ESP01 can come with variety of firmwares. The most common one is the Espressif which use C or Java alike language. The Python that is specifically written and optimized for microchips is called 'Micropython'. The package is roughly between 0.5mb to 1.0mb, depending on the version. There are specific versions that are developed for different chips. For this exercise, we need the version developed specifically for ESP8266.

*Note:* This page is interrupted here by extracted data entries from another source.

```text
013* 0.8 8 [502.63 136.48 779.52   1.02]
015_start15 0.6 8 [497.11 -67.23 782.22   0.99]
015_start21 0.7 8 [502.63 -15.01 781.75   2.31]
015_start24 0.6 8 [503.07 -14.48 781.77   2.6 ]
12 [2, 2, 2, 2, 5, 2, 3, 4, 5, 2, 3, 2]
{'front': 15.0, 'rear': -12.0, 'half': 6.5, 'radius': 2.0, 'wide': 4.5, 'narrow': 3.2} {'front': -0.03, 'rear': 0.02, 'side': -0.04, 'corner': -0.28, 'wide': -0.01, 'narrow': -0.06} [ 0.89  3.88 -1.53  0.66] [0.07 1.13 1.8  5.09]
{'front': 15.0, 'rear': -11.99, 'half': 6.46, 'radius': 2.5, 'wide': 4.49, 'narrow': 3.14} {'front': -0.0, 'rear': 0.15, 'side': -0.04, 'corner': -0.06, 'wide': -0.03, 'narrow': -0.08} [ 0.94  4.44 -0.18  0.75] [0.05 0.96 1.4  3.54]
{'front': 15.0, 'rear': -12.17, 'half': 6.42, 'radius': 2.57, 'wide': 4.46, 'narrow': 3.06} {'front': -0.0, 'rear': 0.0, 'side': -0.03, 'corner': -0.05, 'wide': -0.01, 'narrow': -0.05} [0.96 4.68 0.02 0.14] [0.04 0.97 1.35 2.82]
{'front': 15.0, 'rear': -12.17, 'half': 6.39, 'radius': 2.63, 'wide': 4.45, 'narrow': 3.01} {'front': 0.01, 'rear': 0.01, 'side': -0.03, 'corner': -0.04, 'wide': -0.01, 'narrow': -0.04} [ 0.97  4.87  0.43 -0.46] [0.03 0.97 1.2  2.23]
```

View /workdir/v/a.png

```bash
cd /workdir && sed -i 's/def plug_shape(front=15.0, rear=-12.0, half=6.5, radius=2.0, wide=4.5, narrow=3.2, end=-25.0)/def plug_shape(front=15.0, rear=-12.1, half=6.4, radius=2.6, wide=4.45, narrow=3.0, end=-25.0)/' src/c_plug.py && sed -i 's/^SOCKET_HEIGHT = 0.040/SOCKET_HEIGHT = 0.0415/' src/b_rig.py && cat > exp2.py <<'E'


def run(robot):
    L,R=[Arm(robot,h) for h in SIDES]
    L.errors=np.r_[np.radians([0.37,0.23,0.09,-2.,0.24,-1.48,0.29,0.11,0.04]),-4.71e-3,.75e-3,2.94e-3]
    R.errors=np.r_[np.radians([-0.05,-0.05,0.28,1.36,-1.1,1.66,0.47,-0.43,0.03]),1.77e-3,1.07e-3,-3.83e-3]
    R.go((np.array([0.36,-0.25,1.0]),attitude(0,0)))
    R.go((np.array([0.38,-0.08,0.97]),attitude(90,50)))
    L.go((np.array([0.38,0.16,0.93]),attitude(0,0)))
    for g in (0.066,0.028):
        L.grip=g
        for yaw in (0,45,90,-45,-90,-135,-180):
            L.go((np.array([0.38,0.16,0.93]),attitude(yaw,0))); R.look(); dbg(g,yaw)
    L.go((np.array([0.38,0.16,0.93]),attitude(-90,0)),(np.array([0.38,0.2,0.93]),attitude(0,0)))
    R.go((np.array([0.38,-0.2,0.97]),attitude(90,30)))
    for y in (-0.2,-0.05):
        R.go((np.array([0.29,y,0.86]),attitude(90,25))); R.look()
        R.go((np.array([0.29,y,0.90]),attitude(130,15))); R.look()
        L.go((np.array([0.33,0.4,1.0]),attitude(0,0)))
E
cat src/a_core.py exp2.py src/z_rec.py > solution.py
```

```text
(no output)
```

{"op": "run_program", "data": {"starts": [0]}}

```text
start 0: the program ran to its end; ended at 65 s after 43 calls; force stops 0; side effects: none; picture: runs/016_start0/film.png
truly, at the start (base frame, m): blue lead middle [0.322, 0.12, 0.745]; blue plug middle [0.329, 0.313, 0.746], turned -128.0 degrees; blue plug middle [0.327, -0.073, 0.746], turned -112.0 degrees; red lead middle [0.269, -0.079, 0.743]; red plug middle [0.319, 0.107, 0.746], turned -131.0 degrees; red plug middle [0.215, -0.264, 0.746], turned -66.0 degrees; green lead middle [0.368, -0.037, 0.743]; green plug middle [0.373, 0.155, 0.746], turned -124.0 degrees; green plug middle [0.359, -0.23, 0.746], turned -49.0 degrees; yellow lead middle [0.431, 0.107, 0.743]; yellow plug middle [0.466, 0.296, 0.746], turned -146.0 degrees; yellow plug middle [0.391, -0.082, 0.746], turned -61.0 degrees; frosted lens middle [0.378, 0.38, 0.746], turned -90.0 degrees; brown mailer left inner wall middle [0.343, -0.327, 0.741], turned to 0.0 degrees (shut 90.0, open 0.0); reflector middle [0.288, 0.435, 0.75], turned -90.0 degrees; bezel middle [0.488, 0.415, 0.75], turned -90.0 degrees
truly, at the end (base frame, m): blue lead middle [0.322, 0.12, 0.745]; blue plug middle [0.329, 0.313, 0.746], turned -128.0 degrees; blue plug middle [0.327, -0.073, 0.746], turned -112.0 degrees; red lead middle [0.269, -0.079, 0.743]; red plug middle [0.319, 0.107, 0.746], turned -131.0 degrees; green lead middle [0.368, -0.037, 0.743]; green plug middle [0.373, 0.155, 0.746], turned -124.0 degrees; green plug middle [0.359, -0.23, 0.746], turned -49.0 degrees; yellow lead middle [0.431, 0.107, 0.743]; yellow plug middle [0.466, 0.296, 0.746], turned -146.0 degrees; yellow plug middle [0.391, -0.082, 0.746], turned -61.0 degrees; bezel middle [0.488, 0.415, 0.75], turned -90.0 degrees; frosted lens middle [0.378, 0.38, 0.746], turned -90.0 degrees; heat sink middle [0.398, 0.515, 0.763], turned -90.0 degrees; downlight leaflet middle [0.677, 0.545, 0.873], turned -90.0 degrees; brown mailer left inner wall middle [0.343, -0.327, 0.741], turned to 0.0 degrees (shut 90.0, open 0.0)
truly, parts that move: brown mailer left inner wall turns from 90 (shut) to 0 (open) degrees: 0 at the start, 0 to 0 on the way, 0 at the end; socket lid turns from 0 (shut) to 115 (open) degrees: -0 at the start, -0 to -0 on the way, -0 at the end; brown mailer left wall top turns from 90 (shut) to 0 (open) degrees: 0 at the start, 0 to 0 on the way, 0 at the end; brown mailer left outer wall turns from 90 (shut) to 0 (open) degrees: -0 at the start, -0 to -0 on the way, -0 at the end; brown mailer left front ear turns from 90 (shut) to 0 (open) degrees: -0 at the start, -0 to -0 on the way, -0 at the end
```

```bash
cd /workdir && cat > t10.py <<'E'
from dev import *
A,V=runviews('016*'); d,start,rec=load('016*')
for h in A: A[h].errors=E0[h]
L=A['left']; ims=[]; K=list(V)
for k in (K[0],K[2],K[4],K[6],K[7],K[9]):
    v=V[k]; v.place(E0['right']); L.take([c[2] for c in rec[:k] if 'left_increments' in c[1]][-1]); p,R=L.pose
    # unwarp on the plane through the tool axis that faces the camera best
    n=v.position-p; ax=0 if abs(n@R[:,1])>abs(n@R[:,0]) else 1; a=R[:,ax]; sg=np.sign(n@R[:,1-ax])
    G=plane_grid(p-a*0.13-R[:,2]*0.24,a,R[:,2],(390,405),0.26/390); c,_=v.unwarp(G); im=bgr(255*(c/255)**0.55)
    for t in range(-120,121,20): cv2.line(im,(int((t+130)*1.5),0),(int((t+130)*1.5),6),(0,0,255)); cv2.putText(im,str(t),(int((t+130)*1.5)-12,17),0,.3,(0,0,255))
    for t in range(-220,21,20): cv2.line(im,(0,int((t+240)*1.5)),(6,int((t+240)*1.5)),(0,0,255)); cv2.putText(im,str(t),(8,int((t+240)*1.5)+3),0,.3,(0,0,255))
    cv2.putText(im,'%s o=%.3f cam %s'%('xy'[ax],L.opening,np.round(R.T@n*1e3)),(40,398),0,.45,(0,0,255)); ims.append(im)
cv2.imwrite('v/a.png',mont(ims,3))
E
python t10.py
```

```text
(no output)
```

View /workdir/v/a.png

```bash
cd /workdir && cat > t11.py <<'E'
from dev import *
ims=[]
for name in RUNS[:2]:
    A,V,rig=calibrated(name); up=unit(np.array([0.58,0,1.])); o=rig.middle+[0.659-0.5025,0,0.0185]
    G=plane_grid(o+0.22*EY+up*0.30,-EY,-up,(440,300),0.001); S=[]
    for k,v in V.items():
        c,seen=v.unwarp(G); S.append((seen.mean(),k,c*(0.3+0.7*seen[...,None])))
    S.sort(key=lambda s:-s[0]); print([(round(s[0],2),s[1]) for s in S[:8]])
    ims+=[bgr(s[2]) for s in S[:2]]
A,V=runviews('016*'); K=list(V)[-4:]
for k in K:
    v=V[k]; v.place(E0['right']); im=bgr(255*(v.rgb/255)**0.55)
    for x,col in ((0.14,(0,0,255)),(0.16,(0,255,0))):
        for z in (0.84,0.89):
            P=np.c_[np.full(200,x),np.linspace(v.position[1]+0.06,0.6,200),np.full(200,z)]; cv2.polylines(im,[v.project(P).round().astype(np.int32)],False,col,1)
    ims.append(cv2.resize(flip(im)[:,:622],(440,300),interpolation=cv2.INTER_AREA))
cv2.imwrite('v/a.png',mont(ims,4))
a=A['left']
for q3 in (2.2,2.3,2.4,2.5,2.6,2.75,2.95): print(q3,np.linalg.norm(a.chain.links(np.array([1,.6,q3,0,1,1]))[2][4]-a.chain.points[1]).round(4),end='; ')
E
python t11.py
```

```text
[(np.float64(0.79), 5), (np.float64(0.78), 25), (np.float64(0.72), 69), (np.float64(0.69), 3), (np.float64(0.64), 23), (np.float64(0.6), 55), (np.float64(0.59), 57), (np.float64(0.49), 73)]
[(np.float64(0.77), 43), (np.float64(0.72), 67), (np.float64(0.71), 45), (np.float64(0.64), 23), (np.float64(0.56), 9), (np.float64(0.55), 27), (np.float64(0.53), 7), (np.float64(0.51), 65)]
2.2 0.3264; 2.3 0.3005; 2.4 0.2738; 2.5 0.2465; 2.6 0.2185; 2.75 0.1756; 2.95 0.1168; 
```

Latest version of Micropython is slightly more than 0.5mb. Make sure the ESP01's flash size is larger than the size of the firmware

To flash Micropython, following hardware and software components are needed:

• Hardware:
1. 1 ESP8266-based Chip. ESP01-S in this case
2. 1 ESP01 Programmer
3. 1 short breadboard wire
• Software:
1. Python 3.X installed on the main workstation. Anaconda is preferred.
2. Ampy module installed in Python's environment Ampy homepage
3. Esptool module installed in Python's environment Esptool homepage
4. NodeMCU-PyFlasher downloaded Flash homepage
5. Driver for the Programmer. More details below.
6. Micropython downloadedDownload from here

Below are the steps for flashing Micropython onto ESP8266-ESP01-S:

1. Step 1: Mount EP01 onto Programmer

Mount the ESP01 as shown in the image on the left below.

Insert ESP01 into USB, WHILE connecting GPIO-0 to GROUND, using the short breadboard cable. Then use 'device manager' on Windows to find out the PORT NUMBER of the programmer.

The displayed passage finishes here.